学期ごとに編入ができる大学が多いのですが、年に1回、秋学期のみ入学可能という大学もあります。まず、希望の大学と学部を選び、その大学の編入条件や出願締め切り日をチェックしましょう。そして、必要な出願書類をそろえていきます。締め切り日までに出願書類を提出したら、編入許可の返事を待ちます。編入許可後、在籍している大学含め、編入手続きを開始します。

日本の大学からアメリカの大学への編入も可能です。クレジットがどれだけ認めてもらえるかを調べるため、英語での成績証明書が必要になります。シラバス(コース概要)も英語でそろえましょう。編入先の大学では、そうした書類から大学で提供しているクラスと内容が同じかを確認し、どのクレジットが移行されるかを判断します。どのくらいのクレジットが移行されたかを見て、あと何クレジットで卒業できるかがわかります。それを踏まえて、自分の判断で夏学期もクラス履修をしたり、学期ごとに1クラス多く履修したりもでき、卒業を早めることが可能になります。つまり、卒業時期を自分で決め、クラス履修を調節できるのです。

最近ではアメリカの2年制大学から日本の4年制大学への編入も多くなってきています。アメリカの準学士号を取得した学生が日本の大学の3年次へ編入し、学士号を取得しています。
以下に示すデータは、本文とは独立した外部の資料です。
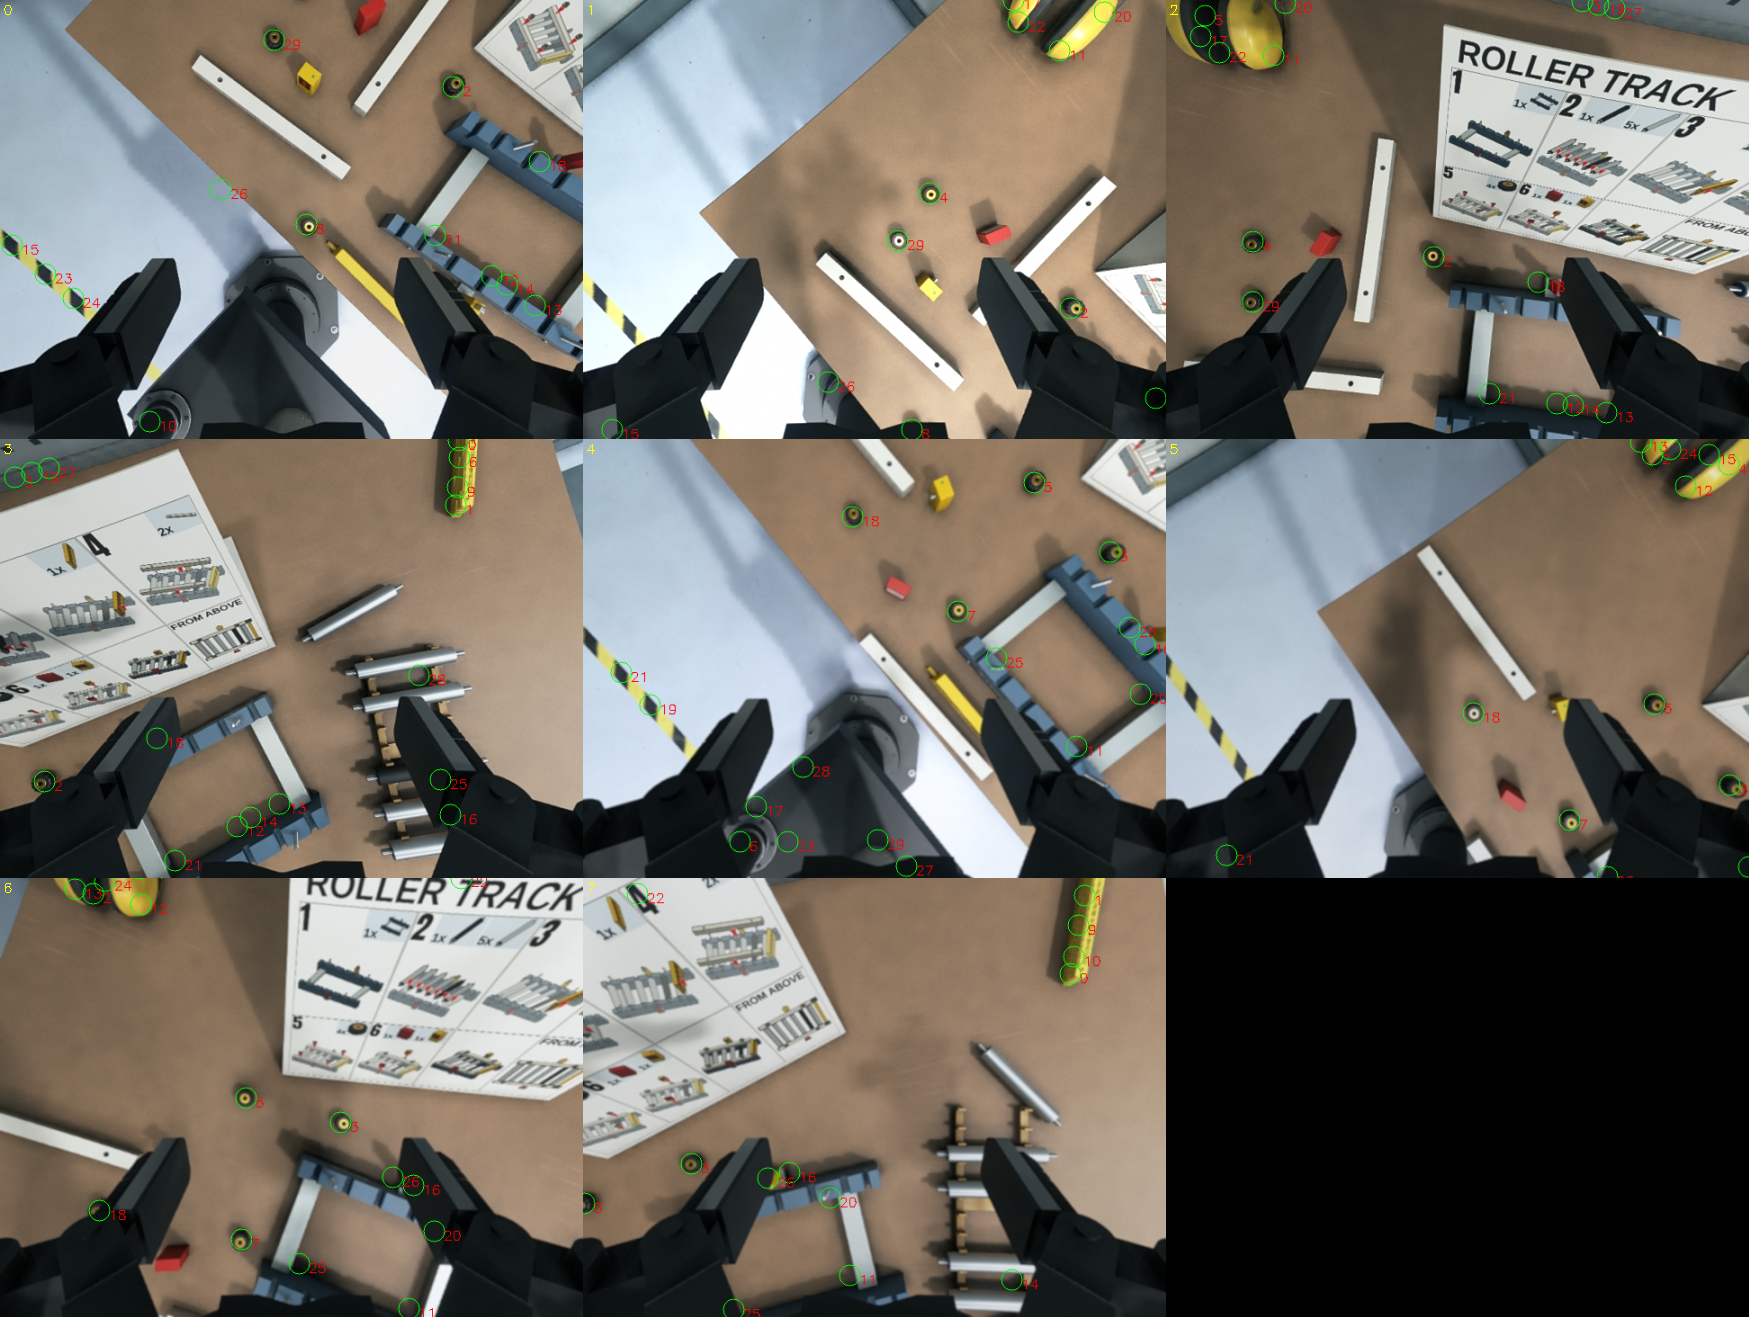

編入生を受け入れる日本の大学が多くなり、学生にとっての選択肢が広がるのはうれしいことですね。

2011年よりアソシエイト・ディレクターとしてエドモンズ・カレッジにて勤務。1999年に夫、1歳半の息子とアメリカ移住。子育てに専念した後、息子の中学入学を機に以前から興味のあった教育分野へ。現在は入学から進路、イミグレーションのアドバイザーを務める傍ら、日本文化クラブのアドバイザーとして日本文化を学内や地域に広めようと学生たちと共に活動中。